If anyone is thinking about becoming a pilot, stay away from Ritalin. It is on the FAA list of banned drugs and even if you have been off of it for a long time, it will kill any chances of getting an FAA medical certificate. My nephew was on it for a few months and wanted to fly but that is no longer an option. :frowning:

I’m glad to hear that the medicine is making such a positive difference for you! I also think that this sounds like a church library I’d like to see some time.

I remember getting some prescription speeder’s, they were heart shaped and jeebus they made ya zing. I was a roofer then and could carry up loads of shingles all day long without every feeling tired.

Dropzone inspired in part by your story, and by my daughter’s recent experience with her diagnosis and treatment for ADD, I went and talked to my psychiatrist. My daughter and I are so much alike, after she was diagnosed with ADD, I wondered if the same applied to me. (She’s gone from Fs to As at school.)

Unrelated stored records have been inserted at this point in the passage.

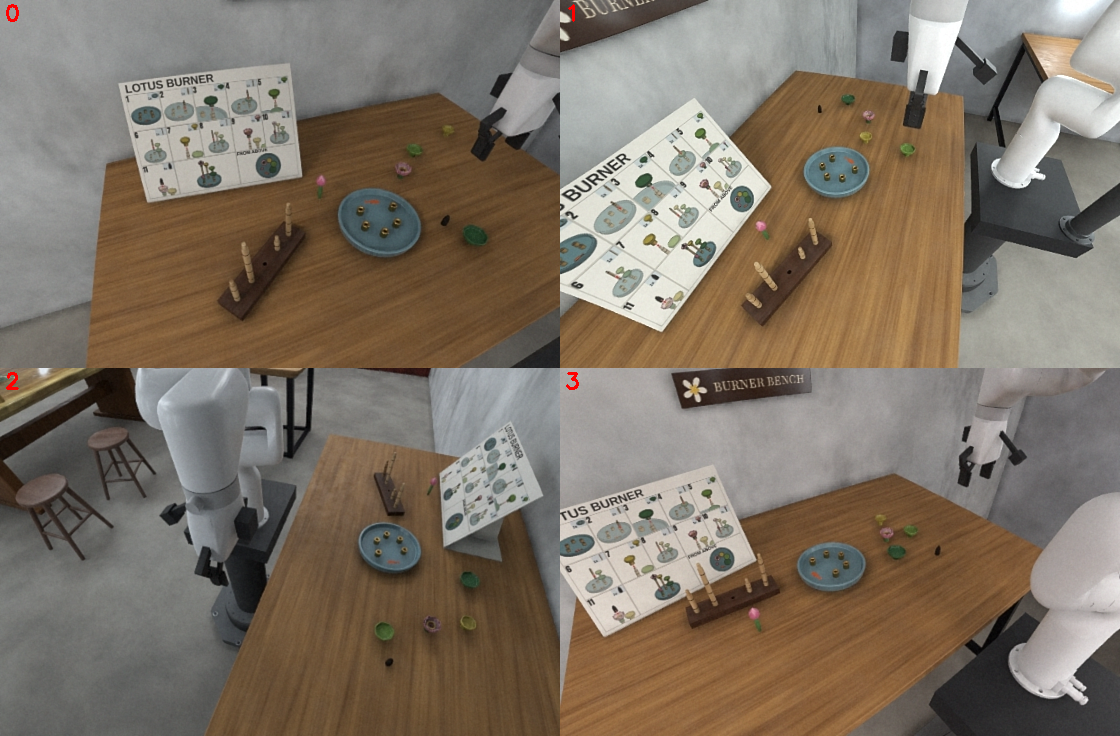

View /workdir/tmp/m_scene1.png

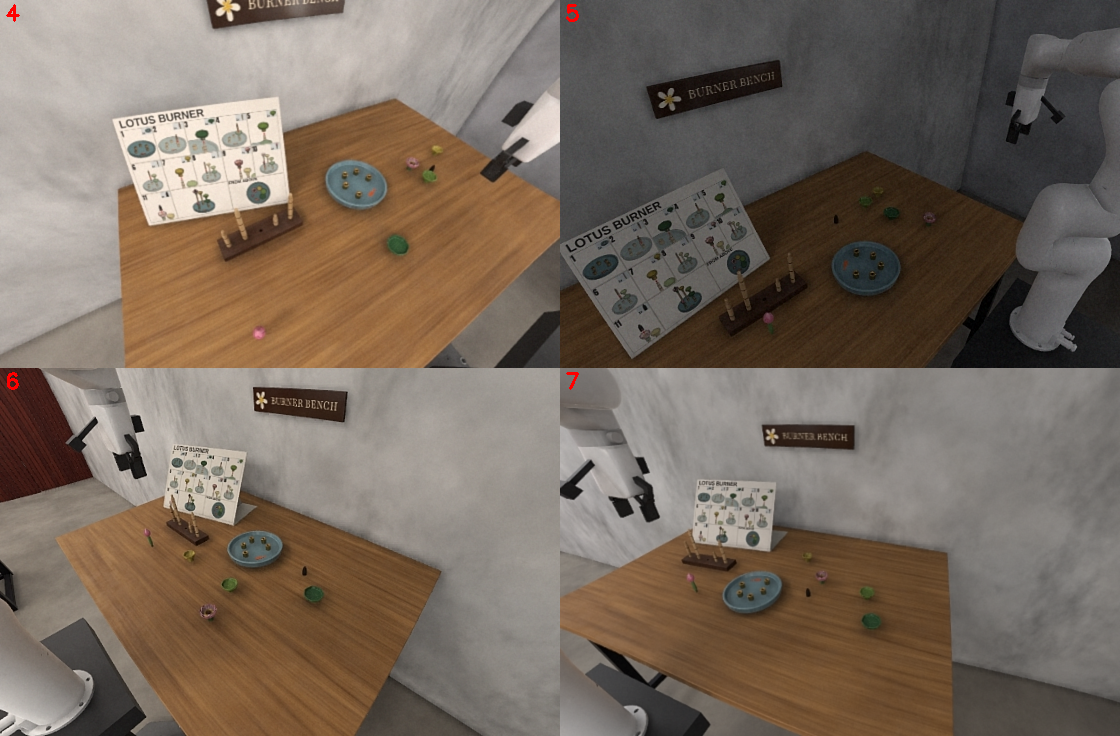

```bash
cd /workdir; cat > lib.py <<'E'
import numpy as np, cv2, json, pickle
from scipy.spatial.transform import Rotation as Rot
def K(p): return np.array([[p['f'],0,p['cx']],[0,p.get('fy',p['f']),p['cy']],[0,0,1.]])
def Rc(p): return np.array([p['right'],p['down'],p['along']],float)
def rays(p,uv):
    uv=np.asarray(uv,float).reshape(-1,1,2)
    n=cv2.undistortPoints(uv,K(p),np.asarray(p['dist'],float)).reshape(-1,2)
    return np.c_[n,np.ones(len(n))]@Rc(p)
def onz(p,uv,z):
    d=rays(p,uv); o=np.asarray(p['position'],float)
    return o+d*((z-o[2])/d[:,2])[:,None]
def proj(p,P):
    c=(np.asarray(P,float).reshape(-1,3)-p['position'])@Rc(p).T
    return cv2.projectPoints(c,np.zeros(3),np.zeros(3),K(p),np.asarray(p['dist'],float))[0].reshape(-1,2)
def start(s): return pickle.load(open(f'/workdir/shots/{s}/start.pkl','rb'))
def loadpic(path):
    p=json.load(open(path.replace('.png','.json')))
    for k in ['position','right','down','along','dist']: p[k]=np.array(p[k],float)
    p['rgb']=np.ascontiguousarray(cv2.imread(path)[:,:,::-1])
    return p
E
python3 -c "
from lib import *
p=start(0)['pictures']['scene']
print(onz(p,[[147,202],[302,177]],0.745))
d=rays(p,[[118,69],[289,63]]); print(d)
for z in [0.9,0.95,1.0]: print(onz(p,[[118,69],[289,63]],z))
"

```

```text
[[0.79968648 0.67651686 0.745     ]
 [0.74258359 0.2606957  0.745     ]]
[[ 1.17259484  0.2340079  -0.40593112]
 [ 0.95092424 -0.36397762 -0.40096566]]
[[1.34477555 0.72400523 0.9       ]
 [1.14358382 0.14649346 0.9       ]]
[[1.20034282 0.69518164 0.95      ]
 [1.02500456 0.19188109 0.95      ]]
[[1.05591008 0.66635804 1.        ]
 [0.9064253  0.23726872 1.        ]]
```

The psychiatrist diagnosed me as ADHD (I get the hyper “bonus” apparently). I’ve been on Ritalin for about 3 weeks. It has been very interesting. I don’t feel wired or jittery. I’m just able to focus and organize. Big difference at work and at home. We’ll see how it goes, but so far I’m amazed by the difference it seems to make.

Um, not yet. The challenge is to keep my interest. I have a few months until choir ends, which will end my forced time there until Fall. I really want to update it because we are trying to expand our appeal for young people and families, and it is something I have control over. With no budget, it also challenges my scrounging skills. Fixing the choir I can’t do, though the director is decidedly unhip with Lutheran choir major sensibilities, operatic voice, and an insistence that everybody sing Every. Last. Verse. It wouldn’t be so bad if the songs were better, but we’re Lutherans and they are the most singsong, drab things imaginable.

Our pastor is retiring and I even volunteered, too late, for the search committee! I want another hippie. At the church meeting where it was announced I was sitting next to him and, as the speaker extolled his virtues and accomplishments I noticed that his social activism was overlooked. I leaned over and asked how many times he was arrested last year. He thought for a moment and said it was only twice. He calls his lawyer the night before a demonstration so the guy is ready with bail money. I like that in a pastor.

ddsun, I’m glad I could be of help. :slight_smile:

When I was a teenager (in the 60s) I tried speed and I hated it. Oh sure, it made me feel good and I could see the attraction. But it was completely debilitating. I couldn’t do anything productive when I took it and then there were the other people I saw who loved speed.

Seeing other people I knew who loved speed and became (in the parlance of the times) “Speed Freaks”, was just terrifying to me. Their hair fell out. Their teeth fell out. They couldn’t do anything else with their lives except score some speed.

I tried it a few times and then stopped and never tried it again.

But in the late 70s, I was working for a company whose employees went out on strike and the company provided access to doctors who would prescribe Ritalin so we could work 18 hour days and cover for the striking employees.

The effects of Ritalin were exactly the same as the effects of Speed.

But the puzzling thing is that it always seemed to me that Ritalin produced a very diff effect in kids than it did in adults. It seemed to help kids with ADHD (or is it AHDH?) concentrate and it seems to universally be considered a good thing. But for adults, it seems to be the same as Speed.

I don’t understand that.

It seems to work differently for people who are ADD, young and old, than it does with Normals. :wink: I do not know the mechanism.